Figure 3: African borders prior to WWI[2]
Twenty-nine years after Britain’s and France’s experience in the successful partitioning of Africa at the Berlin Conference, the First War erupted in 1914. The Ottomans’ military weakness from the late eighteenth century was evident to the Triple Entente. They expected to pick up their pieces in the middle of the War once the Ottoman Empire fell apart. To London, British Egypt, and, notably, the safety of the Suez Canal was the key to access to British India. To Paris, as the protector of Catholics, Greater Syria was the desired land. Because of the Eastern Orthodox Church, Moscow wished to claim Constantinople (Istanbul today) and the Straits of Dardanelles. Their dreams came true once France and Britain split the Ottoman’s Arab lands between themselves based on a secret colonial deal, officially recognised as the Asia Minor Agreement but colloquially remembered as the Sykes-Picot Agreement. The deal was reached by Colonel Mark Sykes (1879-1919), London’s desk man in charge of the Middle East (the author of The Caliph’s Last Heritage), and French diplomat François Georges-Picot (1870-1951), who worked as Consul-General in Ottoman Beirut prior to the First War. He firmly believed in France’s civilising mission. The two highly professional envoys were designated to draft a mutually acceptable post-war partition of Arab lands under the Ottomans into three imperial possessions.

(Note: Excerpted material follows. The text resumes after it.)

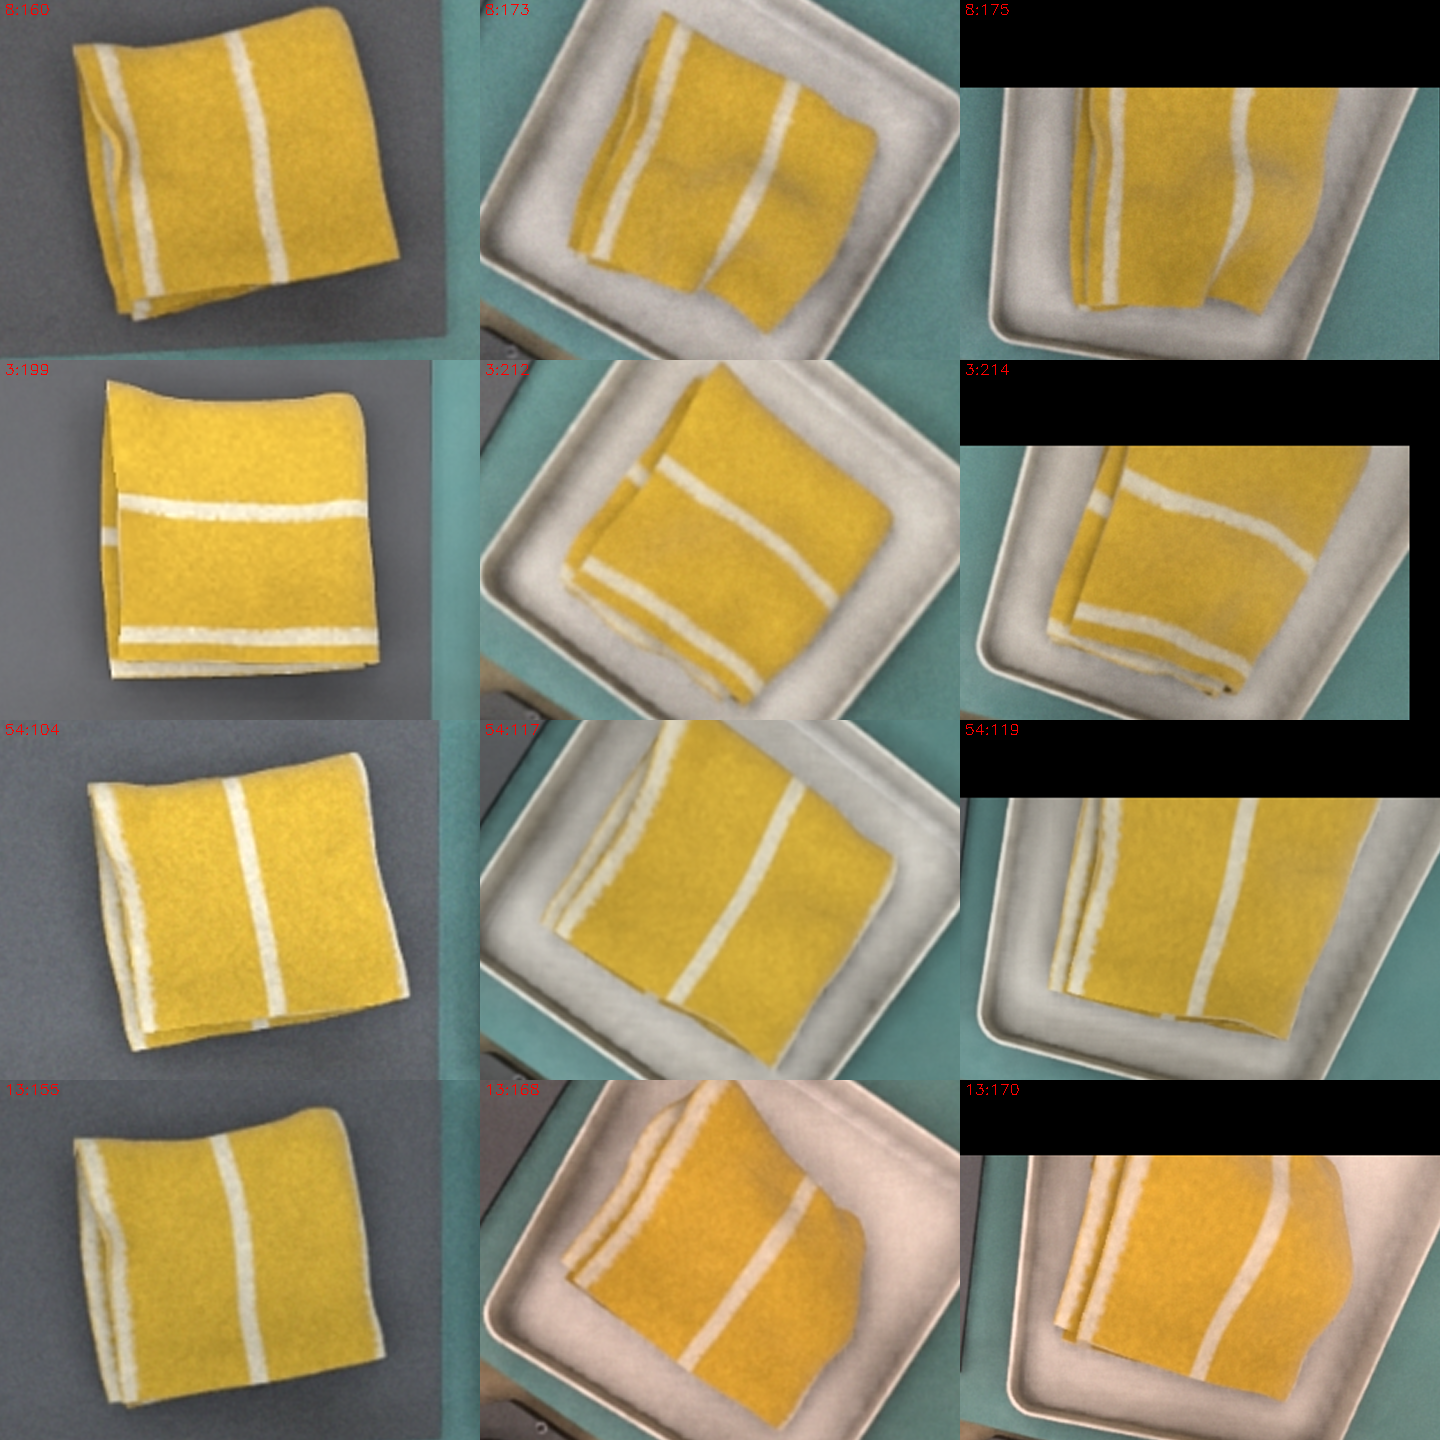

The Sykes-Picot secret negotiations occurred between November 1915 and March 1916. Eventually, the Agreement was concluded on May 16, 1916, while almost parallel talks were going on between Sharif Hussein and Henry McMahon from July 1915 until March 1916.
Figure 4: Overlapping of the period of the Hussein -McMahon correspondence and the period of Mark Sykes (left) and François Georges-Picot (right) negotiations
According to the Agreement, the parties agreed to carve up territories overwhelmingly Muslim, Arabic-speaking, and Turkish-ruled since the thirteenth century (sometimes referred to as the Arabs of Mesopotamia, Greater Syria, and the Hejaz) into three different spheres of influence. That took place by drawing an almost straight line on a map, extending roughly from Palestine to Iraq (i.e., to the south and east) to the British and the north and west to France. Russia was supposed to receive Armenia, the Dardanelles, the Sea of Marmara, the Bosphorus, and Istanbul.
Figure 5: The Sykes-Picot Agreement of May 1916 between Britain and France, with Russia’s consent for the dismemberment of the Ottoman Empire
[۱] David Fromkin. A Peace to End All Peace: The Fall of the Ottoman Empire and the Creation of the Modern Middle East. Owl Books. 2001. p. 563.